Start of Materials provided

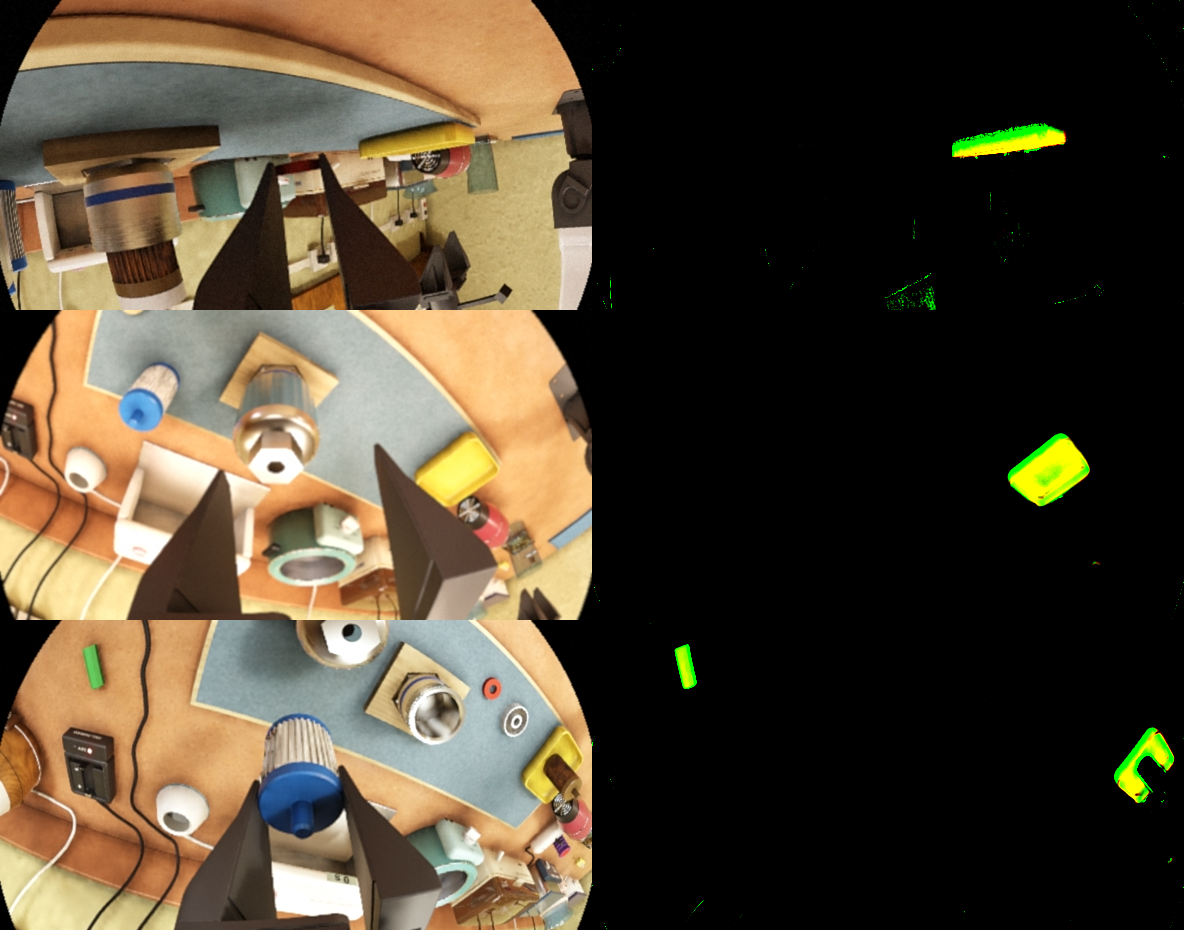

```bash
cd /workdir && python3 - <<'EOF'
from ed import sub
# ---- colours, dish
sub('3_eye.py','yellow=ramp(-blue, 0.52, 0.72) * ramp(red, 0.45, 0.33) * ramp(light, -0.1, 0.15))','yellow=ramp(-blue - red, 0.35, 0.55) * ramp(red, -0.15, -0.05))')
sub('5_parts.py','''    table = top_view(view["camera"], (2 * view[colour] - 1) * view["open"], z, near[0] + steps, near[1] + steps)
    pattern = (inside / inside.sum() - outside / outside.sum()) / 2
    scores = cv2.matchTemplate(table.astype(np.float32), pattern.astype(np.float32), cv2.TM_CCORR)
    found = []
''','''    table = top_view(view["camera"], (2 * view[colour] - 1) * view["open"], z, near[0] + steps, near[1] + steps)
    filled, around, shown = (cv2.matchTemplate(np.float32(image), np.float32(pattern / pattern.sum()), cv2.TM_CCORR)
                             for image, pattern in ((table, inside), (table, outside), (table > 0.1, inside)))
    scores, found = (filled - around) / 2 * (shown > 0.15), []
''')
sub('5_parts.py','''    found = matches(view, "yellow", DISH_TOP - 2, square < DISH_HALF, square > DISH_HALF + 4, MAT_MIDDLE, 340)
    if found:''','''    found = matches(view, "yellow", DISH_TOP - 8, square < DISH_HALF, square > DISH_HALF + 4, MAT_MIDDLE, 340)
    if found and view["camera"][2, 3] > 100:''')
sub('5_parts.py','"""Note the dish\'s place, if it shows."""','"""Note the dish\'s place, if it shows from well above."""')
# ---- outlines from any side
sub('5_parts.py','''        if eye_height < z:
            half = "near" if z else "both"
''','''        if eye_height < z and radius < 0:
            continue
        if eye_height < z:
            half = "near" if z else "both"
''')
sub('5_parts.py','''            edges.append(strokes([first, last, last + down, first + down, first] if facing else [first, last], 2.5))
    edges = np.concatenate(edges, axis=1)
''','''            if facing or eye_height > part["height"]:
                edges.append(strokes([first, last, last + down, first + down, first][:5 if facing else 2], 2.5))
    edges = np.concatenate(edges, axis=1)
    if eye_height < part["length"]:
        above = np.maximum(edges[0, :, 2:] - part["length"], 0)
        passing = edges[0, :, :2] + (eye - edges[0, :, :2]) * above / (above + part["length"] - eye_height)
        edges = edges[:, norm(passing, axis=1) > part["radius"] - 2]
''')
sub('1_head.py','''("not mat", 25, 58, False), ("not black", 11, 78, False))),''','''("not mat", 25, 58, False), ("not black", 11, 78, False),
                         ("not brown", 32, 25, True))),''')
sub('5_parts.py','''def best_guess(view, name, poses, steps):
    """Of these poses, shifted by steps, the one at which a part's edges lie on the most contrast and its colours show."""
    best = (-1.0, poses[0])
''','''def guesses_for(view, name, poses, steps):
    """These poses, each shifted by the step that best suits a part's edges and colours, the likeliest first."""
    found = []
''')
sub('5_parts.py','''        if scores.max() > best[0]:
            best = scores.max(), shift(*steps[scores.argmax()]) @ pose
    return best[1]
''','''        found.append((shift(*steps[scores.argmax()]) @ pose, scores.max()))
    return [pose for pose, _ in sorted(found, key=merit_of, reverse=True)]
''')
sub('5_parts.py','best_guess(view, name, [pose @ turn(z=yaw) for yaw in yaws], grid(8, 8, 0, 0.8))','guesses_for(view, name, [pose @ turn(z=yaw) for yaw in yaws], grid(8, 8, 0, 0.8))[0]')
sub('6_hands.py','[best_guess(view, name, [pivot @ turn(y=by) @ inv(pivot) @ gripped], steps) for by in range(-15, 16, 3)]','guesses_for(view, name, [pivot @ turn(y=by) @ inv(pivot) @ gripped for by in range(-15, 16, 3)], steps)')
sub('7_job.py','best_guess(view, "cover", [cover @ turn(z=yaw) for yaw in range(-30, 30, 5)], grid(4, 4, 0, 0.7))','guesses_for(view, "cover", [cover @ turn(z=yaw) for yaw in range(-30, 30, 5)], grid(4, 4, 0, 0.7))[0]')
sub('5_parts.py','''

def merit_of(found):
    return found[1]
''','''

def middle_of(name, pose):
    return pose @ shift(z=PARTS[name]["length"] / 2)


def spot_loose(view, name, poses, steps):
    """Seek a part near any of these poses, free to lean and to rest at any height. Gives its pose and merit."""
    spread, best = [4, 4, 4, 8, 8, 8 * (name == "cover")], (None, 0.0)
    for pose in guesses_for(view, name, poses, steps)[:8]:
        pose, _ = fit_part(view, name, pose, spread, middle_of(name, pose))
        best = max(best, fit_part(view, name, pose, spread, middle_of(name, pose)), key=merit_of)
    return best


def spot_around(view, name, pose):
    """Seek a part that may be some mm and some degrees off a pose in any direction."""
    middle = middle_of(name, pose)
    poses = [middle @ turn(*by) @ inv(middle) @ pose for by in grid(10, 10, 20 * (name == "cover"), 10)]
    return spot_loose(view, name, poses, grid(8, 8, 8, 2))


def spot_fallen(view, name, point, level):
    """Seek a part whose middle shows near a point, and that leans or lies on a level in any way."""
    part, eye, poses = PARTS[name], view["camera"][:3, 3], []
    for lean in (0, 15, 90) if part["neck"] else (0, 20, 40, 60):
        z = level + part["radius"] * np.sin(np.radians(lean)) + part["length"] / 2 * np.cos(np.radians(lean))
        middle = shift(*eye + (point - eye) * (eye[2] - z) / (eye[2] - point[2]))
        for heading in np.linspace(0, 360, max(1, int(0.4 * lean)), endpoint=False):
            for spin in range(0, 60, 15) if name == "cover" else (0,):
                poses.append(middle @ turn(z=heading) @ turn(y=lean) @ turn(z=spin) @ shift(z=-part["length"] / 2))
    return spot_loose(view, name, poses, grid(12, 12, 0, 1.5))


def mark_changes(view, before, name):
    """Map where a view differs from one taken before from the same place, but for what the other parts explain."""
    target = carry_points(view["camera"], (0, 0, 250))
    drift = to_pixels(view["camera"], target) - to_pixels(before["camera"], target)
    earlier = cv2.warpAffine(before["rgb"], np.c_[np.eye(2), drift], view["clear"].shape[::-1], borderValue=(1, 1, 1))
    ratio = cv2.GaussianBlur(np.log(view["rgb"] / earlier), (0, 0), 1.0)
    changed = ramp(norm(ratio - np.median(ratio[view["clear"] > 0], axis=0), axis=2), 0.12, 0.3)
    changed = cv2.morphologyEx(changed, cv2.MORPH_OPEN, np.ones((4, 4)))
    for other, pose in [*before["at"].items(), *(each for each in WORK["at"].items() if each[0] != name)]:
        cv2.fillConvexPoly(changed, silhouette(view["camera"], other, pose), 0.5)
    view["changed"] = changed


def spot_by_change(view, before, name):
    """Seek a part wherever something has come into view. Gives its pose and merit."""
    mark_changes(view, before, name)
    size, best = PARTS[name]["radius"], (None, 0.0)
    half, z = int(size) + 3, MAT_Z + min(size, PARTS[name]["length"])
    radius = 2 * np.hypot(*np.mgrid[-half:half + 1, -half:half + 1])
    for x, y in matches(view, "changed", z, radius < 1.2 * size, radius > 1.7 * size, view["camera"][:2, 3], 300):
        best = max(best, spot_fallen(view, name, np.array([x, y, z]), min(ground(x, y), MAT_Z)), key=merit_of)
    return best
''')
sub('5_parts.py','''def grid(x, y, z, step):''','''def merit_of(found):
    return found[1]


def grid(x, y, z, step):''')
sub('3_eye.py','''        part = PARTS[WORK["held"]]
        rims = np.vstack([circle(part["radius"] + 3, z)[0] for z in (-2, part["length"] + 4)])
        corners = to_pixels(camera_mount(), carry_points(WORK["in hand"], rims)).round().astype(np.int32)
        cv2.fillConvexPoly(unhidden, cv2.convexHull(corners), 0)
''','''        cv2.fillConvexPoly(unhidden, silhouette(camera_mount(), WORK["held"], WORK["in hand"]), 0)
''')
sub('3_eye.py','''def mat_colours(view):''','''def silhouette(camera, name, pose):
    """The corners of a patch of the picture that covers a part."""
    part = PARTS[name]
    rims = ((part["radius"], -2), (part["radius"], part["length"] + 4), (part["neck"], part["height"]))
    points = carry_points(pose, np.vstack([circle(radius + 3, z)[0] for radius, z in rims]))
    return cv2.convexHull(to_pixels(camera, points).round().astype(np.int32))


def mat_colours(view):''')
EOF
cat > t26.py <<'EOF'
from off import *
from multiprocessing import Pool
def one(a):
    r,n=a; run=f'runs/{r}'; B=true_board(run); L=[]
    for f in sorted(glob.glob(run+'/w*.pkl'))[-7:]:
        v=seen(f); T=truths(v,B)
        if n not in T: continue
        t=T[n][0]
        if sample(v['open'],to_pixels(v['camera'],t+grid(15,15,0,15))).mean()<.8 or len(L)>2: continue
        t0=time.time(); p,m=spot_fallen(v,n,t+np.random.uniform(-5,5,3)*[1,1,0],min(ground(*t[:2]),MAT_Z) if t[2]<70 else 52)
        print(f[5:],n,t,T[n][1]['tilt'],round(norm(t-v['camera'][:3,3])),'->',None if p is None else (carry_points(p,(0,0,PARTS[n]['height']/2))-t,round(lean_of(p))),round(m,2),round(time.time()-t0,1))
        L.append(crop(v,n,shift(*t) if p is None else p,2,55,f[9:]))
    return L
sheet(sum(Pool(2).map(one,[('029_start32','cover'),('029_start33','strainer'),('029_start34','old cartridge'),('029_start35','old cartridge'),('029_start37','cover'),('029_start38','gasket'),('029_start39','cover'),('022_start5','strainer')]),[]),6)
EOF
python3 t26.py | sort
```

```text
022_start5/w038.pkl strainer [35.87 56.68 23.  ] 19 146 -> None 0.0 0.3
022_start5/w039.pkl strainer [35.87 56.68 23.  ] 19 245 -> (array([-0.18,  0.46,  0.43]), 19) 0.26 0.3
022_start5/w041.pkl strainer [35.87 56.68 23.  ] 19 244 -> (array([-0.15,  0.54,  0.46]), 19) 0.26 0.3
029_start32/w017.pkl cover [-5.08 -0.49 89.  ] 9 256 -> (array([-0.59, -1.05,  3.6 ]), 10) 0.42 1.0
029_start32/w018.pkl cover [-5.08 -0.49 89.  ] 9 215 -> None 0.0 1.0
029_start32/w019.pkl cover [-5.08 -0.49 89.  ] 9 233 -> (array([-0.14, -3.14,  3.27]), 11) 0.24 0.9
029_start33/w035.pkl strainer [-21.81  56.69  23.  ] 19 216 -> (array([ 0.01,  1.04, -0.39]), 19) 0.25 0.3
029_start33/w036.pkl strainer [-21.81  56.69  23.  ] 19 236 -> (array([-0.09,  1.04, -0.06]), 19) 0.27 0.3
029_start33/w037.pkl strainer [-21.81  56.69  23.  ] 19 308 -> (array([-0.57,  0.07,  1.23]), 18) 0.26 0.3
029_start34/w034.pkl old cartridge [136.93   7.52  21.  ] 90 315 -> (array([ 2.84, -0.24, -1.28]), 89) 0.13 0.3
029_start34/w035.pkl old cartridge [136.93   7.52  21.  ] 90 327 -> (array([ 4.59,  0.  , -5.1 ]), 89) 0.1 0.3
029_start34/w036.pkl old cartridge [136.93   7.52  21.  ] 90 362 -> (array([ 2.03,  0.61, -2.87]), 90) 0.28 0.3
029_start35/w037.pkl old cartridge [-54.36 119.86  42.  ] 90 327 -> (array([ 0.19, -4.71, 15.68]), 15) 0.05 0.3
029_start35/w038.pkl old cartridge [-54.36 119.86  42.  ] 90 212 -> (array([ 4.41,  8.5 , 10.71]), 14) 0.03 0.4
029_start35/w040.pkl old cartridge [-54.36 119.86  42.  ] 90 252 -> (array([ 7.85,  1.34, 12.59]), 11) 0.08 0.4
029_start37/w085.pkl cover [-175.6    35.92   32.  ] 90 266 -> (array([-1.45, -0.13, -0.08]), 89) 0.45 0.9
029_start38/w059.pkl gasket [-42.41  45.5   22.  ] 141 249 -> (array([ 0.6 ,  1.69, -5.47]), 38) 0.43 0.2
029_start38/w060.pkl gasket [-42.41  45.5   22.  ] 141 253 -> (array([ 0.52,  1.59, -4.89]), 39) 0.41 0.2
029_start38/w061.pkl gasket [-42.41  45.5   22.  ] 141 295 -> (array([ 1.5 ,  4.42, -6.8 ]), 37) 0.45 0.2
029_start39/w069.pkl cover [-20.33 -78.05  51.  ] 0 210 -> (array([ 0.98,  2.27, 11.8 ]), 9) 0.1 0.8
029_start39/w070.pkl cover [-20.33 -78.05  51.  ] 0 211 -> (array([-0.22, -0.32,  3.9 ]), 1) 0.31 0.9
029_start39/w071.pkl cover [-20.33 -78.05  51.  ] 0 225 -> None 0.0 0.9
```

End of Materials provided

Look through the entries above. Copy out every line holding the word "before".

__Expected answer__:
def mark_changes(view, before, name):
    """Map where a view differs from one taken before from the same place, but for what the other parts explain."""
    drift = to_pixels(view["camera"], target) - to_pixels(before["camera"], target)
    earlier = cv2.warpAffine(before["rgb"], np.c_[np.eye(2), drift], view["clear"].shape[::-1], borderValue=(1, 1, 1))
    for other, pose in [*before["at"].items(), *(each for each in WORK["at"].items() if each[0] != name)]:
def spot_by_change(view, before, name):
    mark_changes(view, before, name)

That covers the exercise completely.